25. The gravamen of the Appellant’s case is that the Commissioner arrived at the sum of KES. 18,006,461. 00 as the tax payable by the Appellant without considering and taking into account the expenses and costs incurred in the business in accordance with section 15(1) of the ITA.

26. In her submission, the Appellant explained that she took time to give a summary of income and expenditure set out in the schedules at Pages 473 to 484 of the Record of Appeal. The Schedule are extracted from the bank statement and show bank charges, purchases, cash purchases, salaries and wages and transfers. I have looked as the Schedules of Income and Expenditure and they remain exactly that, schedules. They do not indicate the nature of expenditure and the expenditure is not supported by any other documentation.

27. Just as the Appellant argues that it is absurd that a business earning an income of KES 40,218,168. 00 would incur a mere expense of KES 8,402,579. 00, it is equally absurd that a business earning such amount would not document its expenditure. For example, each entry would be supported by documents like supply contracts, utility bills, invoices and delivery notes from suppliers, petty cash vouchers, wage books etc.

28. As I understand the Appellant, the Commissioner ought to have presumed the expenses incurred by her in light of the nature of her business and income she was making notwithstanding that these expenses were unsupported. This is a misapprehension as the burden of proving one’s income and expenses lies with the taxpayer.
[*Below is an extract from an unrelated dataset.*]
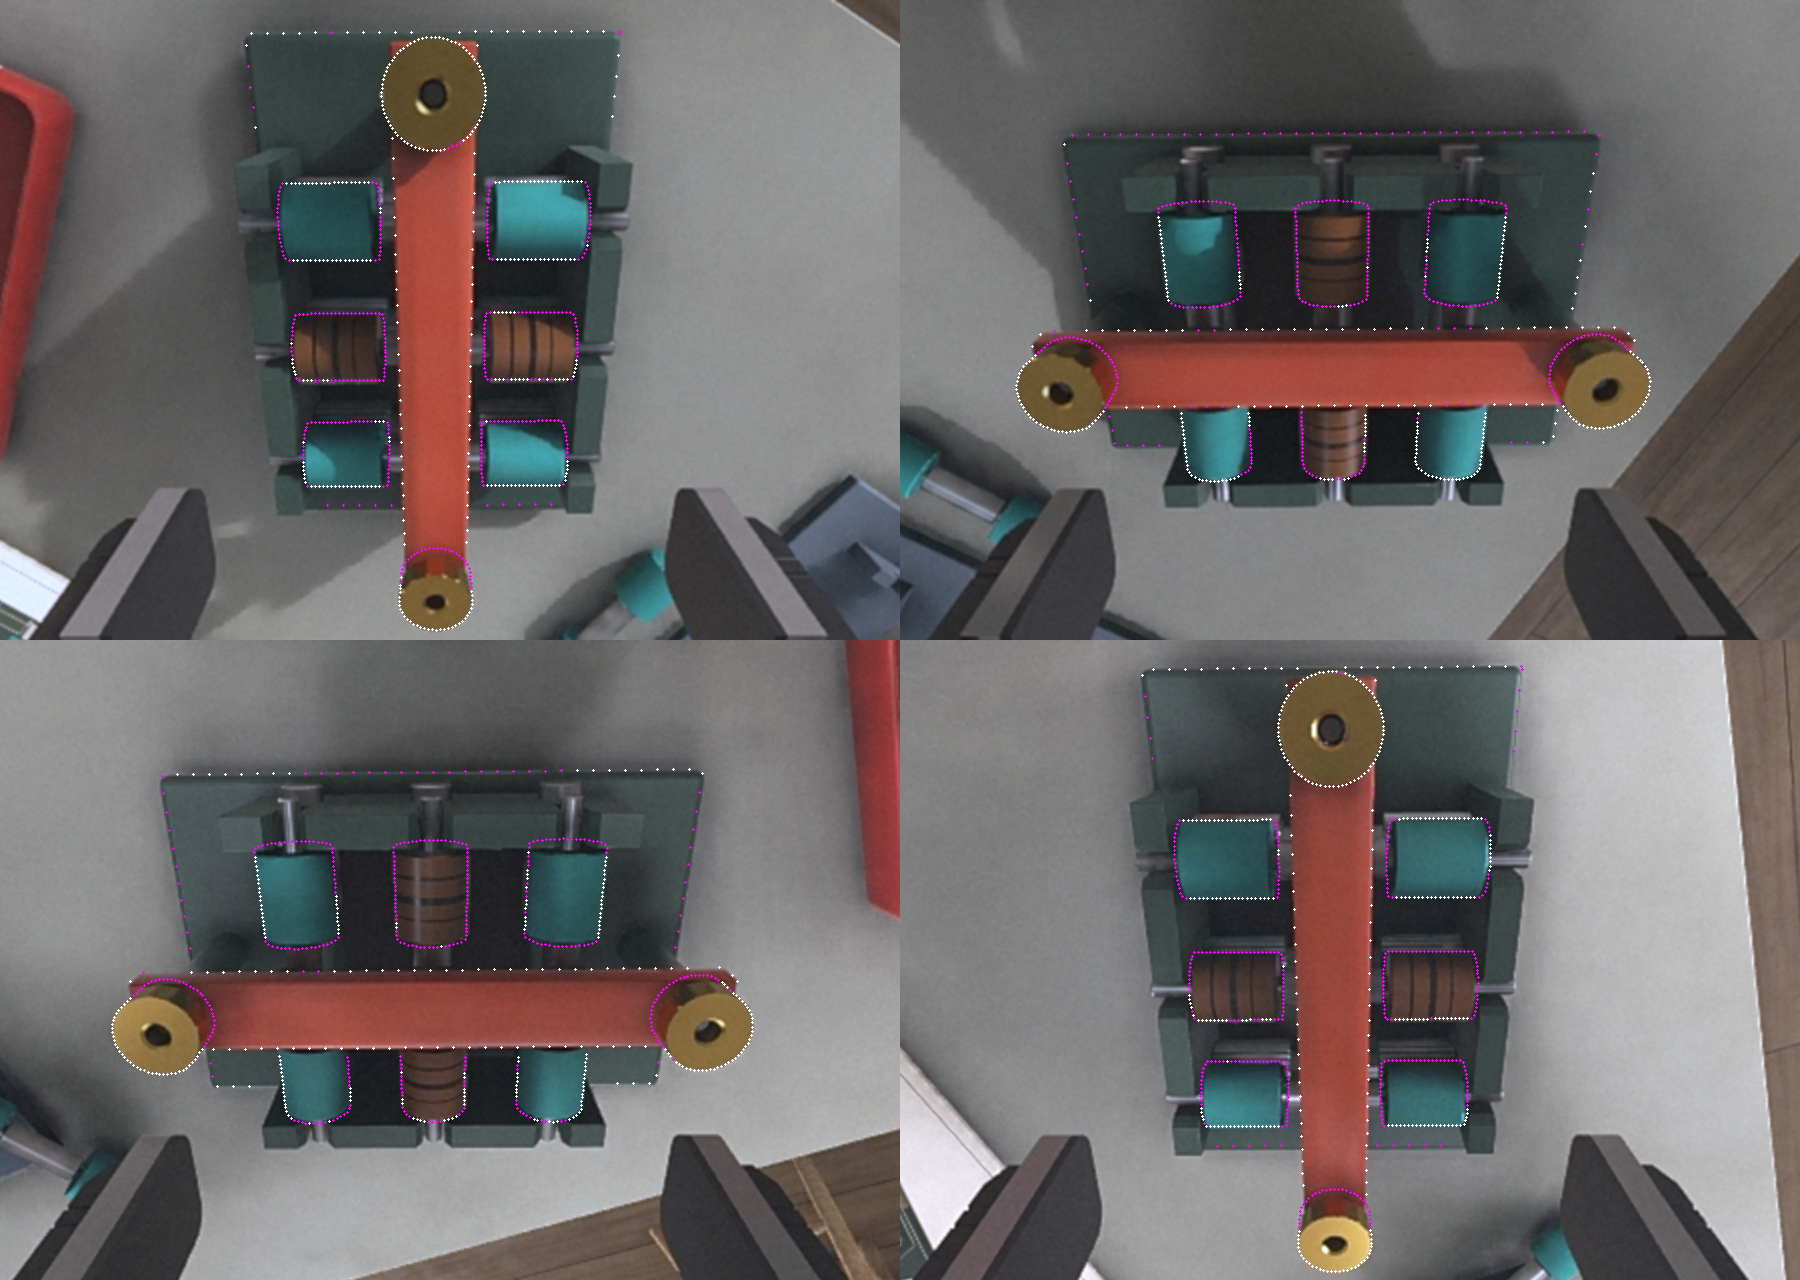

The only way the Commissioner could have allowed deductions of expenses as per section 15(1) of the ITA is if they were supported to its satisfaction. This is in line with section 54A(1) of ITA which provides as follows:

54A Keeping records of receipts, expenses, etc

(1) A person carrying on a business shall keep records of all receipts and expenses, goods purchased and sold and accounts, books, deeds, contracts and vouchers which in the opinion of the Commissioner, are adequate for the purpose of computing tax. [Emphasis mine]

29. Under section 56(1) of the TPA, the taxpayer bears the burden of proving that the tax decision is incorrect. The Commissioner arrived at the revised assessment of KES. 18,006,461. 00 after correspondence and meeting between it and the Appellant. The Appellant was able to present her case to the fullest extent. At the Tribunal, the Appellant did not demonstrate the tax decision was wrong. I therefore do not fault the Tribunal for accepting the conclusions reached by the Commissioner.

Disposition

30. For the reasons I have set out above, I dismiss the appeal with costs to the Respondent.

DATED AND DELIVERED AT NAIROBI THIS 26TH DAY MARCH 2021

D. S. MAJANJA

JUDGE

Ms Kiiru with instructed by Kiiru and Partners Advocates for the Appellant.

Mr Mutua, Advocate instructed by Kenya Revenue Authority for the Commissioner of Investigations and Enforcement.